No provision was made for the applicants in their mother’s will and they are seeking information including documents necessary to file a claim under the Family Protection Act 1955.
As noted at :
An applicant for pre-commencement discovery must satisfy the Court that:
(a) they are or maybe entitled to bring a claim;
(b) it is impossible or impracticable to formulate the claim without reference to certain documents;
(c) there are grounds to believe the documents are or were in the control of the respondents; and
(d) an order is necessary at the time.
By way of further background:
 The principal asset the deceased had during her life appears to have been the settlement proceeds. The deceased’s lawyers have confirmed that $300,000 from the settlement was gifted to her Trust. The property she was living in at the date of death was owned by the Trust. There is no suggestion the deceased had other substantial assets. There is some reference to chattels and antiques, but again Linden Lafferty as a trustee of the estate has deposed to the chattels held by the estate and provided a schedule. He has also deposed that his mother sold other chattels to him during her life. While the applicants do not accept the evidence deposed to by their brother and as recorded by the solicitor’s letter, that is the evidence before the Court and without more that suspicion by the applicants does not support the orders sought.

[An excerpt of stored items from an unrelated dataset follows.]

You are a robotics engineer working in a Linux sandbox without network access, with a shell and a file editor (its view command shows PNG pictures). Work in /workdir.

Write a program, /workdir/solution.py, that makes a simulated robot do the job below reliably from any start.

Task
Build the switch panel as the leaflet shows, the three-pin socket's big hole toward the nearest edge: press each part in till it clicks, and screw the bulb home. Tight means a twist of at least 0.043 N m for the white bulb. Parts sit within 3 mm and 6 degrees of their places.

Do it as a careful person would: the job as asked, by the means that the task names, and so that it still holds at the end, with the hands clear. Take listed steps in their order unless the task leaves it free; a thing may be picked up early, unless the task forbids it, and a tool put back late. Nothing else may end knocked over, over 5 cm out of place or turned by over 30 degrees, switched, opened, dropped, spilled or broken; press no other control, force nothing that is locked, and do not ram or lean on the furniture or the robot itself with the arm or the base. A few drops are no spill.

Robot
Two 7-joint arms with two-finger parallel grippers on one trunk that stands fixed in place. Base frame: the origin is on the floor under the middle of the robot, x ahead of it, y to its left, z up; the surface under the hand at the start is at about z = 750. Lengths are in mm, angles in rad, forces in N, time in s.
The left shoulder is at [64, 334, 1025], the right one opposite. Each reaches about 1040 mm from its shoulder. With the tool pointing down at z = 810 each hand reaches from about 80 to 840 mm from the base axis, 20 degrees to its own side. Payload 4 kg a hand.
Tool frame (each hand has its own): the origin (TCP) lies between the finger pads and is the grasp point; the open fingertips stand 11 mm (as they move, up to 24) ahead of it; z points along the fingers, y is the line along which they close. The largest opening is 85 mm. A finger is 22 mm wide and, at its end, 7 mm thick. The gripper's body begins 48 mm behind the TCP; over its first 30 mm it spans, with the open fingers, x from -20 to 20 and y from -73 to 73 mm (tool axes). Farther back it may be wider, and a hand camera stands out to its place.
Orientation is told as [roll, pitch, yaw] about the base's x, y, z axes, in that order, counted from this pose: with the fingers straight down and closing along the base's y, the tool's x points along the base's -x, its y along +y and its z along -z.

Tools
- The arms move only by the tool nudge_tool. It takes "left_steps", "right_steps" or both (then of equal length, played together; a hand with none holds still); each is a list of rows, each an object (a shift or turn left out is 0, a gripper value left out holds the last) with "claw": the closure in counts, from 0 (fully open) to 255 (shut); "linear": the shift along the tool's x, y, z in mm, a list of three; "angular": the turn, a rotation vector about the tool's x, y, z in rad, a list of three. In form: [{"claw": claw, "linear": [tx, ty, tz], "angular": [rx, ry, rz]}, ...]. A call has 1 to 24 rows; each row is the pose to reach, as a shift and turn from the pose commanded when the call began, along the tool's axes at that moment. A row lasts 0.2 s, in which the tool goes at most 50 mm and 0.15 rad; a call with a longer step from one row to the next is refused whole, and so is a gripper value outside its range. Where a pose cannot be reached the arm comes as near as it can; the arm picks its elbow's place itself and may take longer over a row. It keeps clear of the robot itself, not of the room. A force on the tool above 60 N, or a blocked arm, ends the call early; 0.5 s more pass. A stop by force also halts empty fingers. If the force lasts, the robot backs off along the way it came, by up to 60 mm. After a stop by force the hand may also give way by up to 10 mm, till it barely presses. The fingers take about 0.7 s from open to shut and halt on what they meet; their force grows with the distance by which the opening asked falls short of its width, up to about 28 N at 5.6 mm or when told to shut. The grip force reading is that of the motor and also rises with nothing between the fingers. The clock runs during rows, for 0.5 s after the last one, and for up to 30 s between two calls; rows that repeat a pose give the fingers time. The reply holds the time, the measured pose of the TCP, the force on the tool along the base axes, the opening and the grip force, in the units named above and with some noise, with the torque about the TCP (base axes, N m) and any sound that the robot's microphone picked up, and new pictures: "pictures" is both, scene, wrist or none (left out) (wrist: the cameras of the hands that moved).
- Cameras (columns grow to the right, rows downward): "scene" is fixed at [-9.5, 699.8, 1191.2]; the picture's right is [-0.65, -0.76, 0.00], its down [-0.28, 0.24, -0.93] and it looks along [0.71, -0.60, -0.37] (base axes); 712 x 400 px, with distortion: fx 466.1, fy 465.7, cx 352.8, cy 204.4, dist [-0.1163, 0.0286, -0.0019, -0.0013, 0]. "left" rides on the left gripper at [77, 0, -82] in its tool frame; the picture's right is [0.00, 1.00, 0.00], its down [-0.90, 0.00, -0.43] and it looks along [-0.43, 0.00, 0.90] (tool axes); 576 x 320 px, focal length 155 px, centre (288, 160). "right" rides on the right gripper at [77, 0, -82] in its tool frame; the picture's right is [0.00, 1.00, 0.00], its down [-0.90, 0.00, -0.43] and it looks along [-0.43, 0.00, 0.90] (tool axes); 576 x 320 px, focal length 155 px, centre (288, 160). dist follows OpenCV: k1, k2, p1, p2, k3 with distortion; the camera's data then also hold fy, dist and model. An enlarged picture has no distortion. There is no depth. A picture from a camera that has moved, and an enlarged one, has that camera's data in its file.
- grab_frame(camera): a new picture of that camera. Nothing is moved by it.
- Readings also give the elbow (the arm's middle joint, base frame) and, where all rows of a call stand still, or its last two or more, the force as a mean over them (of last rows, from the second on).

Importantly the purpose of orders for pre-trial discovery is not to enable applicants to test evidence, the purpose is to enable a party to formulate a claim.
The fundamental issue faced by the applicants was that unless there is a basis for clawing gifted assets back into the estate, any claim that might be able to be made under the Family Protection Act is rendered nugatory. Disposal of assets and whether there should be anti-avoidance provisions to redress this were considered by the Law Commission in its review of Succession Law carried out in the late 1990’s. See Succession Law Testamentary Claims (preliminary paper 24) at  and 
Anti-avoidance: enforcing duties to make provision
342 Our present proposals apply only where the will-maker has a clear duty to do something for a potential claimant. Any attempt to evade that responsibility should not be viewed favourably (see, eg, provisions for restraining or setting aside dispositions during the will-maker’s lifetime in Child Support Act 1991 ss 200–201; Matrimonial Property Act 1976 ss 44–45). Yet there is nothing in any of the present Acts dealing with testamentary claims which would prevent a will-maker from putting assets beyond the reach of claimants. Illustrations of anti-avoidance provisions for testamentary claims are found in overseas legislation including the Inheritance (Provision for Family and Dependants) Act 1975 (England) ss 10–13, the Family Provision Act 1982 (New South Wales) Division 2 and the Uniform Probate Code (1990 Revision) § 2–202.
343 Anti-avoidance provisions must achieve an appropriate balance between preventing people from avoiding their testamentary obligations, and protecting certainty and reasonable expectations arising out of property transfers made by will-makers during their lifetime.
To satisfy awards on testamentary claims, claimants should be able to apply after the will-maker’s death to bring back into the estate property comprised in dispositions by the will-maker:
• for less than full value made within three years before the will-maker’s death, and
• made at any time with a view to putting assets beyond the reach of any testamentary claimant, or otherwise prejudicing the interests of a testamentary claimant.
Bona fide purchasers acquiring an interest in the property will be protected, as will those who have acted to their detriment believing in the validity of the disposition.
Also consider D and E Limited v A, which raised the argument that an inter vivos transfer of assets could be in breach of fiduciary duties owed by a parent to children. As noted by the Court of Appeal at :
“We agree with the Associate Judge that the respondents’ proceedings will require a careful evaluation of whether the evidence demonstrates the respondents’ claim that Z owed them a fiduciary duty at the time he transferred most of his assets to the Trust. While the claims by the respondents may be novel, they are very dependent upon whether or not they are able to establish the facts necessary to underpin their claim that Z owed them fiduciary duties.”